Glasgow. Deutsche Turnerinnen verpassen Teamfinale der EM in Glasgow. Nur Weltmeisterin Pauline Schäfer überzeugt

    Die innere Zerrissenheit war ihr vom Gesicht abzulesen. Pauline Schäfer traute sich kaum, Freude zu zeigen, obwohl es Anlass dazu gegeben hätte am Auftakttag der European Championships in der SSE Hydro Arena in Glasgow. Mit dem Bestwert von 13,500 Punkten hatte die Schwebebalken-Weltmeisterin von 2017 gemeinsam mit der Belgierin Nina Derwael die Qualifikation für das Einzelfinale der besten acht an ihrem Paradegerät gemeistert und darf nun am Sonntag (16 Uhr MESZ) um eine Medaille turnen. Aber da war etwas, das der 21 Jahre alten Sportsoldatin aus Chemnitz die Laune verhagelte. „Der Frust ist groß, dass wir das Teamfinale verpasst haben. Das war unser größtes gemeinsames Ziel“, sagte sie.

    Sechs Stürze am Stufenbarren hatten dazu geführt, dass die von Schäfer angeführte Auswahl, zu der die Stuttgarterin Kim Bui (29), Sarah Voss (18/Köln), Leah Grießer (19/Karlsruhe) und Emma Höfele (16/Karlsruhe) zählten, letztlich mit dem zehnten Rang hadern musste. Bundestrainerin Ulla Koch wollte auf der Suche nach Erklärungen weder die gesundheitsbedingten Aus­fälle der Leistungsträgerinnen Sophie Scheder (21/Chemnitz), Elisabeth Seitz (24) und Tabea Alt (18/beide Stuttgart) noch das Wertungssystem anführen, das nur drei Starter pro Gerät erlaubt, die kein Streichergebnis produzieren dürfen. Der Hauptgrund für das Verpassen des Hauptziels sei die Unerfahrenheit der Youngster gewesen. „Die Jüngsten hatten große Angst vor Fehlern, und dann passieren die eben“, sagte sie.

    Ein Grund für die Aufregung ihrer Athletinnen könne die gesteigerte Aufmerksamkeit der Öffentlichkeit sein, die durch das Konzept, die Europameisterschaften in sechs Sportarten in der schottischen Metropole gemeinsam abzuhalten, entstanden ist. „Bei Olympia oder WM sind sie das gewohnt, aber bei einer EM ist so viel Medieninteresse ungewöhnlich. Wahrscheinlich haben wir es versäumt, die Mädels darauf besser vorzubereiten“, sagte Ulla Koch.

    Für die Einzelfinals am Sonntag, für die sich neben Schäfer auch Bui als Vierte am Stufenbarren und Voss als Achte am Sprung qualifizierten, werde man entsprechende Vorkehrungen treffen. „Die Mädels wissen ja jetzt, was auf sie zukommt“, sagte die Bundestrainerin.

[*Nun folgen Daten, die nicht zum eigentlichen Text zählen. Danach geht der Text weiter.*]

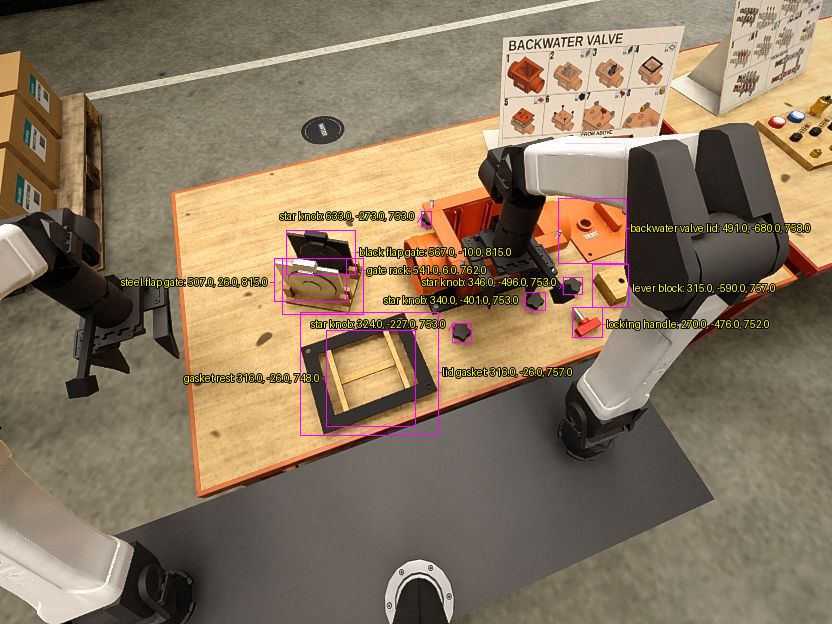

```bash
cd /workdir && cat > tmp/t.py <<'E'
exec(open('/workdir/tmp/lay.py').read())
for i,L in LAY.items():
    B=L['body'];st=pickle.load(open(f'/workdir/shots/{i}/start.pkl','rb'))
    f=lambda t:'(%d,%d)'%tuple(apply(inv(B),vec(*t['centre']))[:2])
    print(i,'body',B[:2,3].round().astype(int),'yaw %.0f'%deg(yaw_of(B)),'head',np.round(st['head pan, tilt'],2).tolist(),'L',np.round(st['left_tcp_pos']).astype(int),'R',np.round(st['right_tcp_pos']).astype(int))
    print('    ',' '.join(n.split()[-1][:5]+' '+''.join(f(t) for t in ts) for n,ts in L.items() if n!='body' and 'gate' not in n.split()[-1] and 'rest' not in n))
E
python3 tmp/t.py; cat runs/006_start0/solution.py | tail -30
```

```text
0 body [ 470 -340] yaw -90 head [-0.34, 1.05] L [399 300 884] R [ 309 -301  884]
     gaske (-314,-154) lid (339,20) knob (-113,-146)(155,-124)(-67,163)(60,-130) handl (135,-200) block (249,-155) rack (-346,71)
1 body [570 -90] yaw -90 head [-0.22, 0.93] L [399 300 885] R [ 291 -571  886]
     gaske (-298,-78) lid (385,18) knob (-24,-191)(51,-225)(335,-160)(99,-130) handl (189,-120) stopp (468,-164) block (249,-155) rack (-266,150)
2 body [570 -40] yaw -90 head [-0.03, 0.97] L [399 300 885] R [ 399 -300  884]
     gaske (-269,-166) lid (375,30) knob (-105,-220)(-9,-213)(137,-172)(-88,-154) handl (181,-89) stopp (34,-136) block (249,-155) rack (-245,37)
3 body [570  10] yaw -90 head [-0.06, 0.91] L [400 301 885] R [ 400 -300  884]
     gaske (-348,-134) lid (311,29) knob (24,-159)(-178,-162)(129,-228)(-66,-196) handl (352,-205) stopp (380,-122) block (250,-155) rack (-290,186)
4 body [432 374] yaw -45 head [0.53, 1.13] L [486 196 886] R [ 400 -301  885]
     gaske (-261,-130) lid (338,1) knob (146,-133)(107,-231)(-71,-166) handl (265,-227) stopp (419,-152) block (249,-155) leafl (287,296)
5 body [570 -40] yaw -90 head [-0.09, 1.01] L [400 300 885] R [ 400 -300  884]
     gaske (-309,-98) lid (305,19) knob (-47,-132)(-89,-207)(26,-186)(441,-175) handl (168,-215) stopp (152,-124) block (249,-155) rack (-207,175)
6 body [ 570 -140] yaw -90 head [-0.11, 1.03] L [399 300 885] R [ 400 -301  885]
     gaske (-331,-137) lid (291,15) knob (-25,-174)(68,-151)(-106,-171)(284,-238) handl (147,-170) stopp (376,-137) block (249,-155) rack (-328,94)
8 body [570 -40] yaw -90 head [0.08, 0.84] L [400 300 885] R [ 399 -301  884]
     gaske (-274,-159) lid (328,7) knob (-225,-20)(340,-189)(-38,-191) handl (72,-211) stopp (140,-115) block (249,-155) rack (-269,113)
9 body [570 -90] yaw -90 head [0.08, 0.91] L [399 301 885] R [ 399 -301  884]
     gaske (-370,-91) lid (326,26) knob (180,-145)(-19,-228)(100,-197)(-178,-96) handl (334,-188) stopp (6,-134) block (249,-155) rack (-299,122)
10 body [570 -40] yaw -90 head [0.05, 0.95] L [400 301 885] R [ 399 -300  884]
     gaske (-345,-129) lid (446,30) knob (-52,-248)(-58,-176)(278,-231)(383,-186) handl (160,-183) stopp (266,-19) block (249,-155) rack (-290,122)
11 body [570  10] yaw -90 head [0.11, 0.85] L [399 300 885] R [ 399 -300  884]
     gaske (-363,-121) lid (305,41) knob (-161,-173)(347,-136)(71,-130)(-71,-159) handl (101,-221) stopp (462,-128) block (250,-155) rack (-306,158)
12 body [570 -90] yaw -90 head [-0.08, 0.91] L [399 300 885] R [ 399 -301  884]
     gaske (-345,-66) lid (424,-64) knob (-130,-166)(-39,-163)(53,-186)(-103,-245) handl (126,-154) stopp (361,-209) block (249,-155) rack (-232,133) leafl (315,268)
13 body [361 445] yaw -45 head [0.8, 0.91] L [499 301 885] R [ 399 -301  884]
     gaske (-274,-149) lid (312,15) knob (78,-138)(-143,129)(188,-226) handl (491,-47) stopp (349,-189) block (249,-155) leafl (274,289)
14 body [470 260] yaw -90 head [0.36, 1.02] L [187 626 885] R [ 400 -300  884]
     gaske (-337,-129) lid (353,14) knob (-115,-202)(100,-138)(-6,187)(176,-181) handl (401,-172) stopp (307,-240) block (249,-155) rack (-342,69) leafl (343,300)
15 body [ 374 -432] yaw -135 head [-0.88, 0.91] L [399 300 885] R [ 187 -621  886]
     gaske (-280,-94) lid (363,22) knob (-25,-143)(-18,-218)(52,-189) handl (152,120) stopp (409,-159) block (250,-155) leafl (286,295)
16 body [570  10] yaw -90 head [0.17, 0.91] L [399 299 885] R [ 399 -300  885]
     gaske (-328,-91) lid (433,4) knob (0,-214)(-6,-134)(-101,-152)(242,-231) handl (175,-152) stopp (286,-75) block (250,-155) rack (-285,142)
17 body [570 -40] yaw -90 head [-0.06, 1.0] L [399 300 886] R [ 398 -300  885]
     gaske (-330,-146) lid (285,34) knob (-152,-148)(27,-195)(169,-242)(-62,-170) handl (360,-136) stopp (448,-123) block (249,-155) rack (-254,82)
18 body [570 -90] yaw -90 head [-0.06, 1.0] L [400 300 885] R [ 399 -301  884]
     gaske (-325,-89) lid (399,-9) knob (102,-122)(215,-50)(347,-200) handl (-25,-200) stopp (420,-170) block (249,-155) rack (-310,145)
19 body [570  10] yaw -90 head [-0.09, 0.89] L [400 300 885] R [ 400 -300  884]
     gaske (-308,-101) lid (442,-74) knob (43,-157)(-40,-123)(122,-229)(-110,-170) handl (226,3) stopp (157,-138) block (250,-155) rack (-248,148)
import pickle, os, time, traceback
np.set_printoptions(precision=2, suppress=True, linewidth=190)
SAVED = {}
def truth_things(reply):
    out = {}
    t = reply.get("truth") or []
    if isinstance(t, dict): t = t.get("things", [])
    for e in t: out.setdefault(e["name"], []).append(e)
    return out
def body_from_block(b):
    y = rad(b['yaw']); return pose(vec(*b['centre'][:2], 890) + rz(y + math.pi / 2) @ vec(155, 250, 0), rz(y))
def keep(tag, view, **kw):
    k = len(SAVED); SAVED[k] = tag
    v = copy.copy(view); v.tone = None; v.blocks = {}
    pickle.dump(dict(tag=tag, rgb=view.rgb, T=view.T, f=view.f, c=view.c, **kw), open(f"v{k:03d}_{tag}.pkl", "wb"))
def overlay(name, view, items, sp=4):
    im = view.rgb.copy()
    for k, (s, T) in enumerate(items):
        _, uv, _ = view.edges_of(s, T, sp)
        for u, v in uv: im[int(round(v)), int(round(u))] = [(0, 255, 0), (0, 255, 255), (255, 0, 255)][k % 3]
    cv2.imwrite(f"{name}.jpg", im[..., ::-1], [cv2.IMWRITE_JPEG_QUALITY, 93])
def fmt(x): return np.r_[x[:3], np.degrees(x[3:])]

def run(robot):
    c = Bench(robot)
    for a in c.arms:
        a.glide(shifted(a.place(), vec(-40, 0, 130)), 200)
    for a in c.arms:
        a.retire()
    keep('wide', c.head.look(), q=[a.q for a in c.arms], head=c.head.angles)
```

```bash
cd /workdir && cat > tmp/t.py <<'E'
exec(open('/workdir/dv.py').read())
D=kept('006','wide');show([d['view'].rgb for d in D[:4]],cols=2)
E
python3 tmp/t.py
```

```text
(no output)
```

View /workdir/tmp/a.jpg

Dennoch ist der Druck vor allem auf Pauline Schäfer immens. „Wenn sie hier nicht eine Medaille als Ziel hätte, bräuchte sie gar nicht anzutreten“, sagte Ulla Koch. „Ich weiß, dass von einer Weltmeisterin erwartet wird, bei einer EM mindestens eine Medaille zu holen. Aber ich sehe das nicht so, die Konkurrenz ist hier auch stark, deshalb kommt es auf die Tagesform an. Wenn alles passt, sollte ich im vorderen Drittel landen“, sagte die erste deutsche Turnweltmeisterin seit 30 Jahren (1987 Dörte Thümmler für die DDR am Stufenbarren), die nach ihrem Triumph von Mont­real acht Monate pausiert und erst im Juni in den Wettkampfmodus zurückgeschaltet hatte.

    Schäfer, Bui und Voss starten am Sonntag im Einzelfinale

    „Die Pause hat mir sehr gut getan, ich konnte in Ruhe an neuen Elementen arbeiten“, sagte die gebürtige Saarländerin, die weiterhin an hartnäckigen Rückenproblemen leidet. „Es gibt kein gesundheitliches Risiko, dass es schlechter wird, wenn ich turne. Aber es ist nach wie vor ein Problem.“ Den erzwungenermaßen wettkampffreien Sonnabend, an dem das Teamfinale ansteht, will sie nutzen, um an Technik und Sauberkeit ihrer Schwebebalkenübung zu feilen – und sich physiotherapeutisch auf Topniveau bringen zu lassen. Mut für den Angriff auf das erste EM-Gold macht ihr der Austragungsort. Vor drei Jahren gewann sie in Glasgow mit Bronze ihre erste WM-Medaille. „Natürlich ist das ein gutes Gefühl, dass ich hier schon Erfolg hatte“, sagte sie – und rang sich doch ein Lächeln ab.